– В первую очередь…

– Это я за ним с «АГСа» по нему стрелял, всю «улитку» выпустил, а он в меня снарядом, вот только блок и спас. В тот день из пятнадцати человек, нас в живых осталось только трое. Мы в зелёнку отошли, а они здесь глумились, с зенитного пулемёта, по постройкам как в тире палили, шашлычную сожгли, столбы повалили, теперь здесь электричества нет.

Вскоре вместо Шарнира пришёл Малой, поздоровавшись, они направились в сторону кафе.

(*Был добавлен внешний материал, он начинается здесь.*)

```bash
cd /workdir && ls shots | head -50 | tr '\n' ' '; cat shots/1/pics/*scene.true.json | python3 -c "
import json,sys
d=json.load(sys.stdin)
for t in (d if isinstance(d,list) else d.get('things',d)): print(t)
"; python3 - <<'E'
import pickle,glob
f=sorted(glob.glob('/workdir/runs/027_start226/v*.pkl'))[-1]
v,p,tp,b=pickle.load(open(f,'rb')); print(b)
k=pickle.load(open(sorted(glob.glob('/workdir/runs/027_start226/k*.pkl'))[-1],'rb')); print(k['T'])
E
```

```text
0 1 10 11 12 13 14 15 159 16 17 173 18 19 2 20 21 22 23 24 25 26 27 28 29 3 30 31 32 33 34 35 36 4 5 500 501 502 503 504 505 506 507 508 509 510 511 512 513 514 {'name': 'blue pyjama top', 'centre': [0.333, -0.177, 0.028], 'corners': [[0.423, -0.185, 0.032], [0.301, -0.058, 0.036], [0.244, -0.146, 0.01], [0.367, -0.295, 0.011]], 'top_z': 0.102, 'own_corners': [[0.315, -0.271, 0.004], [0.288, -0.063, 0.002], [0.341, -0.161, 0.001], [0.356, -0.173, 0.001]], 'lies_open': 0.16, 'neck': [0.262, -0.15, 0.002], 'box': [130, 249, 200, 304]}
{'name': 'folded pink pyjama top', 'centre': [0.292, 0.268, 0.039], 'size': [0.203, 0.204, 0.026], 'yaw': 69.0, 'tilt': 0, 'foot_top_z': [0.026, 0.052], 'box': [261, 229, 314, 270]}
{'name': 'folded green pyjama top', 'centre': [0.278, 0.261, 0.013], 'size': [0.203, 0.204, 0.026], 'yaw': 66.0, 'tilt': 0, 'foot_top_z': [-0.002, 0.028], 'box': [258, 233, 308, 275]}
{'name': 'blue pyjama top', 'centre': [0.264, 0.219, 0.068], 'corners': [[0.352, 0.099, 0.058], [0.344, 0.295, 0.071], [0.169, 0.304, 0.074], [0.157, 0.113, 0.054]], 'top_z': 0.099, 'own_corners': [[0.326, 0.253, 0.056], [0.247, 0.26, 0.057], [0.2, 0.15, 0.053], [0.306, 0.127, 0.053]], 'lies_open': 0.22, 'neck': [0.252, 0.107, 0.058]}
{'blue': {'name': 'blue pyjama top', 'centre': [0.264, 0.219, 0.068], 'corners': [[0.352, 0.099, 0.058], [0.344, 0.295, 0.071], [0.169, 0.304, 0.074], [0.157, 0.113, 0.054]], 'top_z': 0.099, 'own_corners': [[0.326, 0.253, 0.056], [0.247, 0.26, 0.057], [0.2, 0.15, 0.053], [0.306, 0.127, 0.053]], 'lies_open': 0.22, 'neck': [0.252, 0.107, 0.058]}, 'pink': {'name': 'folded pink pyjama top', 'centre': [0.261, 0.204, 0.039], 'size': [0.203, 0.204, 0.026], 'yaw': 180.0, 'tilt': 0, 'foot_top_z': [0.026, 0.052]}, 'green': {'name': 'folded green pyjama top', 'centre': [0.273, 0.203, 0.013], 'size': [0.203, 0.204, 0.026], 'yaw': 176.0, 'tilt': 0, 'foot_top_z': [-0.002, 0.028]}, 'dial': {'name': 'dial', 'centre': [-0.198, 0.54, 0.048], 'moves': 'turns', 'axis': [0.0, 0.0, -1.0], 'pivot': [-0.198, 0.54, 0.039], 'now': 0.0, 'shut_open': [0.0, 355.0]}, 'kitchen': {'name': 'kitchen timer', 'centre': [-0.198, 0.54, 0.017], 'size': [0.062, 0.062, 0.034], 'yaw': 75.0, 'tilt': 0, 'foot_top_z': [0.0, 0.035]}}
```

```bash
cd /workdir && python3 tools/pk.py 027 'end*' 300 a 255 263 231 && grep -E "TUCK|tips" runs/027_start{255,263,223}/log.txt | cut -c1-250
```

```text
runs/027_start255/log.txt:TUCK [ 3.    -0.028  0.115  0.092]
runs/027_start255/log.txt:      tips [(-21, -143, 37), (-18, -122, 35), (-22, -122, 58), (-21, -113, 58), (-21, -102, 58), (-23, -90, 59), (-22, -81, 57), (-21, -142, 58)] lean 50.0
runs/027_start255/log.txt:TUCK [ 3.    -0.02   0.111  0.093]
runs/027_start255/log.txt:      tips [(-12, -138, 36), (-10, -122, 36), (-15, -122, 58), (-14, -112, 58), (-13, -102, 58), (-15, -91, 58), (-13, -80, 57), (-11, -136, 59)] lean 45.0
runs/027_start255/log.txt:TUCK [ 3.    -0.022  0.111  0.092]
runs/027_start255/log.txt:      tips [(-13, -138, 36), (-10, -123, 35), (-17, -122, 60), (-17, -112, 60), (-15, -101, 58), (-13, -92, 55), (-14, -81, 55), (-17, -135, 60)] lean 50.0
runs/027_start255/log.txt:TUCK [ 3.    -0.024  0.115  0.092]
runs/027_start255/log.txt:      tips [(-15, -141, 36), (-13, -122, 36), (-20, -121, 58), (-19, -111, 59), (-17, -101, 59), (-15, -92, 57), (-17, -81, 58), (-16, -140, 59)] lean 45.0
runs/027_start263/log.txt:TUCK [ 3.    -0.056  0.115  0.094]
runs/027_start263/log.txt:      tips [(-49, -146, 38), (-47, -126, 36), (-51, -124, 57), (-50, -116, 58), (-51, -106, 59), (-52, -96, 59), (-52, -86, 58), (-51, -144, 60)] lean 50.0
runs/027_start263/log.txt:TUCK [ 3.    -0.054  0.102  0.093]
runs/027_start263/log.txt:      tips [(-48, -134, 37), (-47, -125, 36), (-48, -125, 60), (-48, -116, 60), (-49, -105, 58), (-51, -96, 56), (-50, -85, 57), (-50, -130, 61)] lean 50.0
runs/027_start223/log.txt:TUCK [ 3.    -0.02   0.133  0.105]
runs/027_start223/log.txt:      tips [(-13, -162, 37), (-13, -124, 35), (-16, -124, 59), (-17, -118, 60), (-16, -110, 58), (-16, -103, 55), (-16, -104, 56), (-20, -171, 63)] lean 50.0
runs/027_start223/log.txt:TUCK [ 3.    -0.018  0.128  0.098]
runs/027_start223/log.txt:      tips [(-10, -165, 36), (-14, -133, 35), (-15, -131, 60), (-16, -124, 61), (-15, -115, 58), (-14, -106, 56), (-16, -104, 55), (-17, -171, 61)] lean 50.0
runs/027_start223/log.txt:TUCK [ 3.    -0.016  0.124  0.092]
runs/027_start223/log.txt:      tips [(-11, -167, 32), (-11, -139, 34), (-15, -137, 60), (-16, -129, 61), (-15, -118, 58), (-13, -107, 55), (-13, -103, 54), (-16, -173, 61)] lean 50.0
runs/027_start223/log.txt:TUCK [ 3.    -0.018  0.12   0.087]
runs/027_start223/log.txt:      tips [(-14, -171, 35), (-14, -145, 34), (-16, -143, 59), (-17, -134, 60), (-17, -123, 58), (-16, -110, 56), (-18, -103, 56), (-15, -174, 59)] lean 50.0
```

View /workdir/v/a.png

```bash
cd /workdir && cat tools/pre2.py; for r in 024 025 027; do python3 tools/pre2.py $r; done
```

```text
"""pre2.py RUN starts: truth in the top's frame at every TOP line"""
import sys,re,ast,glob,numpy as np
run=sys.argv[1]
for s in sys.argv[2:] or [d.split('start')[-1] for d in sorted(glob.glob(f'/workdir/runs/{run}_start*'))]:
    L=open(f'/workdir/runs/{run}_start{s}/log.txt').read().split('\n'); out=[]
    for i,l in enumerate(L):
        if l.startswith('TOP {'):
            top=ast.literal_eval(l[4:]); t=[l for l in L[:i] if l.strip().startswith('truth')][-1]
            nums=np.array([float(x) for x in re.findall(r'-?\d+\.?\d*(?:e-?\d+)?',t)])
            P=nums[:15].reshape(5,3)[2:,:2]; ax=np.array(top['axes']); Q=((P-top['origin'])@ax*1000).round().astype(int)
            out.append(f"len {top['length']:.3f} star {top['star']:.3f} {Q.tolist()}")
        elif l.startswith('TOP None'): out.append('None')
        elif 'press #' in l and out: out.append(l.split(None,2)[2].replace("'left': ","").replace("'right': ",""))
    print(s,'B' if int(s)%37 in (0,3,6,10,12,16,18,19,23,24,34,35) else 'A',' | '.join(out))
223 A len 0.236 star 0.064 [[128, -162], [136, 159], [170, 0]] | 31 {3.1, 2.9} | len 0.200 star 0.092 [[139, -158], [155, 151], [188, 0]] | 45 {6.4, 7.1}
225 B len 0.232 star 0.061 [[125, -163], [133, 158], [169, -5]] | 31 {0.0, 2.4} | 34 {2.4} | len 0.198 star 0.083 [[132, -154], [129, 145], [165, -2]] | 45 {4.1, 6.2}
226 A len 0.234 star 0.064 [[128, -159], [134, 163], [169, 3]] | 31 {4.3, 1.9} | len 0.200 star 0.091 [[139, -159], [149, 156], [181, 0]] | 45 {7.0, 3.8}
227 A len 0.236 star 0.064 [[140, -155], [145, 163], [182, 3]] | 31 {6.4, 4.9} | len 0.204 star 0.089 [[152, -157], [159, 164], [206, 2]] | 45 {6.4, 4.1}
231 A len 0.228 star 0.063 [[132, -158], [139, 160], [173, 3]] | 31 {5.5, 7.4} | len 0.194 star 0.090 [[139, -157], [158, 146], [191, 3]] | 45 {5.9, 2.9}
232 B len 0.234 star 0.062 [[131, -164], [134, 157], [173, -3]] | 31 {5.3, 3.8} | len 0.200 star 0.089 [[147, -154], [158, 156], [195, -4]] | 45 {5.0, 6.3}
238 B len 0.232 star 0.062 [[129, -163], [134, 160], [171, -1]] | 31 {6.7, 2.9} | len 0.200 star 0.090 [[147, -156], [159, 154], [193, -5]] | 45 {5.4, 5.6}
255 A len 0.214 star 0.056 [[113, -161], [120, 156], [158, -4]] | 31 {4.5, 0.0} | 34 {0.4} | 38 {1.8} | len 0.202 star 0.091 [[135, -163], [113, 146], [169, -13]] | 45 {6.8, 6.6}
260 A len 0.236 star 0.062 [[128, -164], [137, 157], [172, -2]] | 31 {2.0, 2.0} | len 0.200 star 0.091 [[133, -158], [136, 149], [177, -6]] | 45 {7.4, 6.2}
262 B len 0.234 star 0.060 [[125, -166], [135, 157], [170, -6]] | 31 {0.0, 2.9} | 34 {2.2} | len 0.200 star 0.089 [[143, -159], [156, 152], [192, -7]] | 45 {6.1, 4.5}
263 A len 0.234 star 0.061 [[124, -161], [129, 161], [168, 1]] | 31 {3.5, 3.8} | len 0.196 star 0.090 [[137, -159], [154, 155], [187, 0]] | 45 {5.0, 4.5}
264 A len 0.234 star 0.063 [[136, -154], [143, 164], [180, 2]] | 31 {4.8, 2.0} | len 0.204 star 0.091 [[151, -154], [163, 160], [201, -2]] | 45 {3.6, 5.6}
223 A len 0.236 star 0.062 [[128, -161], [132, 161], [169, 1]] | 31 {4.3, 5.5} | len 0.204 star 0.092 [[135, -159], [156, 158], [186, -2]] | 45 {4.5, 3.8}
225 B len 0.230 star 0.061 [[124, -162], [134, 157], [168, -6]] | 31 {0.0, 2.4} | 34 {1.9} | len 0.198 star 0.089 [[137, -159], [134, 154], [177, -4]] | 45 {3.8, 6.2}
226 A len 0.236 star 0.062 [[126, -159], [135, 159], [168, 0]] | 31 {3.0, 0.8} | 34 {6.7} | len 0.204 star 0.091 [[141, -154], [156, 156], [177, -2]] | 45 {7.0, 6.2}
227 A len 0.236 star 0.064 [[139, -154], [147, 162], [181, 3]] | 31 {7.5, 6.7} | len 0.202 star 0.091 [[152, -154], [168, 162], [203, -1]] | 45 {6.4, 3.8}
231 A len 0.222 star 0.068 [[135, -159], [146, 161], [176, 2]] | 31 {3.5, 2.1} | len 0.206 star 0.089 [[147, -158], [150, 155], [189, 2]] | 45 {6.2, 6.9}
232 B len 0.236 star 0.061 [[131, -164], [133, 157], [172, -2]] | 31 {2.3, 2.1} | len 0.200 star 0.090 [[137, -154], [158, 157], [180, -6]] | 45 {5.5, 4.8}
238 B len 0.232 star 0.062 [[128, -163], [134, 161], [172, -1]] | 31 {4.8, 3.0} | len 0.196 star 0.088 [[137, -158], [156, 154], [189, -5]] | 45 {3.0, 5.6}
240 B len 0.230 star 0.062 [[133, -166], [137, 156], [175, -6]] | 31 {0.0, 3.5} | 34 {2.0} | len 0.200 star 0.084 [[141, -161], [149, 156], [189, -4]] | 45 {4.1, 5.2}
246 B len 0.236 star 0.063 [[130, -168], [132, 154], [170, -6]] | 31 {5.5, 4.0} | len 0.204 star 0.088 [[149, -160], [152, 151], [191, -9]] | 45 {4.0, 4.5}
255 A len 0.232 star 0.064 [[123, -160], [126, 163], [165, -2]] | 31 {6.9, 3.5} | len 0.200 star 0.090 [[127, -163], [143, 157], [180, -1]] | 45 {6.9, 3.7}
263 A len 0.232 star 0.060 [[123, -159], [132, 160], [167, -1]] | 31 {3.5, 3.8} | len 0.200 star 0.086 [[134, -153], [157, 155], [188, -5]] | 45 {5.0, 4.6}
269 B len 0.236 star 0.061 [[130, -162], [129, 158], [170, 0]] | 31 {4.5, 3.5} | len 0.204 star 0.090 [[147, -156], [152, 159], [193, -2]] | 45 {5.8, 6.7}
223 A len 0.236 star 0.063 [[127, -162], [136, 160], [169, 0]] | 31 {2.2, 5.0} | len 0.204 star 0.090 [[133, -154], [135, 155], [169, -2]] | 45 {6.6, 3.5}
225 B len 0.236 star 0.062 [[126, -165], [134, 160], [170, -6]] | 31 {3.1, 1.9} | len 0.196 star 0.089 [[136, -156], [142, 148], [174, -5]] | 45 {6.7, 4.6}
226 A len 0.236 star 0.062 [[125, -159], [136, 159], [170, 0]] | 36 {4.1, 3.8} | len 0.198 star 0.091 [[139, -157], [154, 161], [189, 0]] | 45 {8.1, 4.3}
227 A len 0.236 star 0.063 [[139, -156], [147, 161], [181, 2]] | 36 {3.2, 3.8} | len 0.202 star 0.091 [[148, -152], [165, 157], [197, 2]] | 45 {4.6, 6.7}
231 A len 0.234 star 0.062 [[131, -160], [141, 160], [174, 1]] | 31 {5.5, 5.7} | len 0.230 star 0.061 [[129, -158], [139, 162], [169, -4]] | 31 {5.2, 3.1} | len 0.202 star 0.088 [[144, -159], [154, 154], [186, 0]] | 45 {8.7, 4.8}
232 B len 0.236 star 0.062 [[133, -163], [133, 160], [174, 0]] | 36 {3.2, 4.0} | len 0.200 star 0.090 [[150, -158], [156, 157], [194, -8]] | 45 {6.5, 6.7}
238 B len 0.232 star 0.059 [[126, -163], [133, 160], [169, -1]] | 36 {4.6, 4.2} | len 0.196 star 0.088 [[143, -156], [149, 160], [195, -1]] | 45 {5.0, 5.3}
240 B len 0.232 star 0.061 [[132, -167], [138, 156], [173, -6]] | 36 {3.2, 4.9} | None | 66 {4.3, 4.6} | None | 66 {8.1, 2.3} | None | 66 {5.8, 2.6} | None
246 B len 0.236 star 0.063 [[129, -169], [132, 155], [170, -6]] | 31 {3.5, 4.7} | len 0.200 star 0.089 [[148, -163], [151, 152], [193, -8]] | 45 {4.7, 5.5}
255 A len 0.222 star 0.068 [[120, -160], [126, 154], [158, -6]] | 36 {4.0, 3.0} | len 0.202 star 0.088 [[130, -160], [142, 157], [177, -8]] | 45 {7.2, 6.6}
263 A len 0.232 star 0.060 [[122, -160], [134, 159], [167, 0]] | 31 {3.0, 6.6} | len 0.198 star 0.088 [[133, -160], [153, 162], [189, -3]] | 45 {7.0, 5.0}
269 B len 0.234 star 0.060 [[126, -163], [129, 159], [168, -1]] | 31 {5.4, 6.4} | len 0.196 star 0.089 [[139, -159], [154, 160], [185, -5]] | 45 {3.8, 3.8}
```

Спустя два часа, к нам подошли братья с позывными Старший и Младший. Старший относился к нам с подозрительностью, никогда не упускал шанса уколоть нас едким словечком, когда мы комментировали положение на передовой. Будто бы он в нас видел всего лишь туристов, приехавших на Донбасс ради любопытства. Также относились к нам многие бывалые бойцы в отряде. Особо бдительные разглядывали нас словно под лупой, и при каждом удобном случае напоминали нам:

– Вы из России, если что – уедете, а мы здесь останемся.

Некоторых из них можно было понять – их близкие оставались там, на оккупированных территориях: Славянск, Краматорск, Лисичанск. Семьи, чьи родные воевали на стороне ополчения, имели статус вне закона, им постоянно угрожали, и в любой момент их близких могли увезти в неизвестном направлении.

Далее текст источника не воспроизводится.